I suppose that as far as kids movies go the CG animals are watchable enough; this is the kind of film where it works better if the animals look cutesy and cartoonish than if they look photorealistic. The movie did itself no favours though by casting based more on star power than on vocal talent. Many of the voices are so generic or are so inappropriate for the creature in question (looking at you Malek) that it isn’t always apparent who is saying what in a given scene. Not that learning who said what would be very illuminating given that 90% of the animals’ roles can be broken down to reaction shots and cringeworthy one-liners. The low point for me was probably watching a tiger called Barry (voiced by Ralph Fiennes) scream “My Barry berries” upon being kicked in the groin (yes, that happens). Michael Sheen, who gleefully plays a moustache-twirling villain, appears to be the only actor who truly understands what kind of movie he’s in. What that is, I’m still not sure if I can say. There’s a definite Pirates of the Caribbean swashbuckling epic aesthetic it’s going for, but it cannot hope to reconcile that feeling with its more topical, anachronistic elements. These include a whole bunch of modern quips like “snitches get stitches”, an Angry Birds reference, and an ironclad warship that dogs (geddit?) Dolittle and his crew. Again, these are elements that would work better in a movie that has a better idea of what it is but I don’t think Dolittle has a clue.
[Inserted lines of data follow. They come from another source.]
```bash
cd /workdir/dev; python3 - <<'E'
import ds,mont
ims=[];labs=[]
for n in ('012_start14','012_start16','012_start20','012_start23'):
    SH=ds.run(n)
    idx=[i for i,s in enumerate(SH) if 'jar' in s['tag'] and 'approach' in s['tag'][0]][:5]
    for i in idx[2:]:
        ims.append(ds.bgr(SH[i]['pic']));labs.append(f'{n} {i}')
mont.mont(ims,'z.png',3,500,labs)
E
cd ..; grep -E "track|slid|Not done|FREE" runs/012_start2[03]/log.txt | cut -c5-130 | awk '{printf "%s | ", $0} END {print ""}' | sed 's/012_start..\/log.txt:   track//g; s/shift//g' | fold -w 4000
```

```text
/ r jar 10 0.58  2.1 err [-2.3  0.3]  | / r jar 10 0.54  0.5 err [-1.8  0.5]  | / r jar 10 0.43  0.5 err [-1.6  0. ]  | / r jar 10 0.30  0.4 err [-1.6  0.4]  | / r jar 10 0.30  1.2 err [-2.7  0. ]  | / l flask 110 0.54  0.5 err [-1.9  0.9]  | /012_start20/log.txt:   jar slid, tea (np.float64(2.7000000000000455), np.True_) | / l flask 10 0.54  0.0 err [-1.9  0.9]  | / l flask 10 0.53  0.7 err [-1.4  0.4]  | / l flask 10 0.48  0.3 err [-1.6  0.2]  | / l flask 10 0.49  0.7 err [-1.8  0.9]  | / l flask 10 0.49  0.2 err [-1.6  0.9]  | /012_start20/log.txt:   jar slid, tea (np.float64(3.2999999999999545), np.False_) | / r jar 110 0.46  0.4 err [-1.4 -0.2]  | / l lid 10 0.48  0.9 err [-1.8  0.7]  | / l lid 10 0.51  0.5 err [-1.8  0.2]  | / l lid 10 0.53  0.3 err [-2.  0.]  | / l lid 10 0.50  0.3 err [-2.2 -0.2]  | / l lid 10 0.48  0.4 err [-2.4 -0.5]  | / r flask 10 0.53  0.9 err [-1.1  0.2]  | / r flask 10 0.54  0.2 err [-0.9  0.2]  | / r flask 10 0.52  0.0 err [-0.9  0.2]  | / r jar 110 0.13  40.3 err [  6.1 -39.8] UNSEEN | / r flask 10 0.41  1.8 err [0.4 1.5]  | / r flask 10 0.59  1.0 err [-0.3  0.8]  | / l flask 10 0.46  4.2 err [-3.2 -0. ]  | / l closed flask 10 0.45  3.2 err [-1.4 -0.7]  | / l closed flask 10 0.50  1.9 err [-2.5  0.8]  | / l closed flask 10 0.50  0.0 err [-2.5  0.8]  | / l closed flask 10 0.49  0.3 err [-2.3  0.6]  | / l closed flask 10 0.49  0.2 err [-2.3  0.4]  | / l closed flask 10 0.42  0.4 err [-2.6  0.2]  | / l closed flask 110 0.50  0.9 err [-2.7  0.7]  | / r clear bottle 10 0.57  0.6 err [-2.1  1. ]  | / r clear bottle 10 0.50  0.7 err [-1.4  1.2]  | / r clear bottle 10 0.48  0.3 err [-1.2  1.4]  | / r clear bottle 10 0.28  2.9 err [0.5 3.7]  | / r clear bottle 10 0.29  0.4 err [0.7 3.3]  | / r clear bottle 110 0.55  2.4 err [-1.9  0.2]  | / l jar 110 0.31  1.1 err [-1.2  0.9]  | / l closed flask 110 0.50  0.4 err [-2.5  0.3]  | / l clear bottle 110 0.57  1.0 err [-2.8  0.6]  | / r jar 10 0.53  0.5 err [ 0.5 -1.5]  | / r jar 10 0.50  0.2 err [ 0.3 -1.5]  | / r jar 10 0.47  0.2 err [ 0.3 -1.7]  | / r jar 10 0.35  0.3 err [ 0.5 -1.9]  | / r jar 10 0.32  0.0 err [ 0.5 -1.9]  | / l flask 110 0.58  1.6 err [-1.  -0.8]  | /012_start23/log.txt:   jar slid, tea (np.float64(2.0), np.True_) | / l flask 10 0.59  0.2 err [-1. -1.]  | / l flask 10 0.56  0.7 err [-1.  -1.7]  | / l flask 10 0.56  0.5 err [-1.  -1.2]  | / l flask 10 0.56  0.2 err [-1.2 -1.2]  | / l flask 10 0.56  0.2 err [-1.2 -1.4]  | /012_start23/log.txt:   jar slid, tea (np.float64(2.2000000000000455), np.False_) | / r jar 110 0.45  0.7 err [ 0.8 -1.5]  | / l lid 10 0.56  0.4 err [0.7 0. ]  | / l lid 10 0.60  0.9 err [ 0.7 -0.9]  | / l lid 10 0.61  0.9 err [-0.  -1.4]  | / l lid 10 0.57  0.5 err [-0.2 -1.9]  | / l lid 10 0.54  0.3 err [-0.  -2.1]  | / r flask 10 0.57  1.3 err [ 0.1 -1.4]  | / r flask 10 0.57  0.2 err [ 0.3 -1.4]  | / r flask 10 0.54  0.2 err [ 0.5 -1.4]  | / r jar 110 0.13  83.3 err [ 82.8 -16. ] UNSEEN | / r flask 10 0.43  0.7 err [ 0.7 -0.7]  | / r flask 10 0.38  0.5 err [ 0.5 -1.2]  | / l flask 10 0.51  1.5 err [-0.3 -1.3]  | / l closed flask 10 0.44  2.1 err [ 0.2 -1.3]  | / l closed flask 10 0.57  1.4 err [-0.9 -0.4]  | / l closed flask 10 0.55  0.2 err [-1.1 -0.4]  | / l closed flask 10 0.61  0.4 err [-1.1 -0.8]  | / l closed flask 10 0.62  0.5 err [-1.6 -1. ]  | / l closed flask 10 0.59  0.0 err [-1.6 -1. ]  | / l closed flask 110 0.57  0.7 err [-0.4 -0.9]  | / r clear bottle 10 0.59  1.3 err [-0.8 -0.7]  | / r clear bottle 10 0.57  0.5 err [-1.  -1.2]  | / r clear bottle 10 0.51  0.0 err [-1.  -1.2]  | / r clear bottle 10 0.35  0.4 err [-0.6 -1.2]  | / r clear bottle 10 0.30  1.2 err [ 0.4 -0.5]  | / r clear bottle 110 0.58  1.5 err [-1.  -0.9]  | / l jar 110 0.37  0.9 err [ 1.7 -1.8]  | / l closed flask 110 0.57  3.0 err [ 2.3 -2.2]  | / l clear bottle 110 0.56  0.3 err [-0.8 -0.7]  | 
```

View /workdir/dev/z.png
Dolittle is one of those truly bad films that really put things into perspective. In many of the reviews I’ve read I’ve seen a lot of comparisons being made between this film and Cats. There is a fundamental difference though which is that Cats, for all of the outrageous choices it made in depicting this hellish world inhabited by these grotesque, deranged, hypersexual humanoid cats, knew precisely what kind of movie it was. It may well be the most disturbing film ever made, but it’s also striking, true to itself, and memorable. Dolittle is none of those things; it is just an outlandishly bad film that offers nothing worthy of a strong reaction. The only thing in this whole film that I can honestly call distinctive is that it contains an extended dragon fart joke (yes, really). In essence it is the same kind of movie we see come out of Hollywood every year, one that was designed by committee to appeal to the lowest common denominator with no allowance for cleverness, creativity or contemplation. Kids will probably laugh at the silly cartoon animals and parents may even be grateful for the temporary distraction, but they deserve better than this kind of rubbish. ‘Lazy’ is not a word I like using when criticising films because it devalues the efforts of those working people employed by the studios who put their time and labour into creating their rubbish, but in a film that feels this hastily strung together, that seemingly doesn’t care about offering its audience anything new or exciting and that neglects to employ the talent at its disposal to any greater use, I cannot think of a more appropriate word.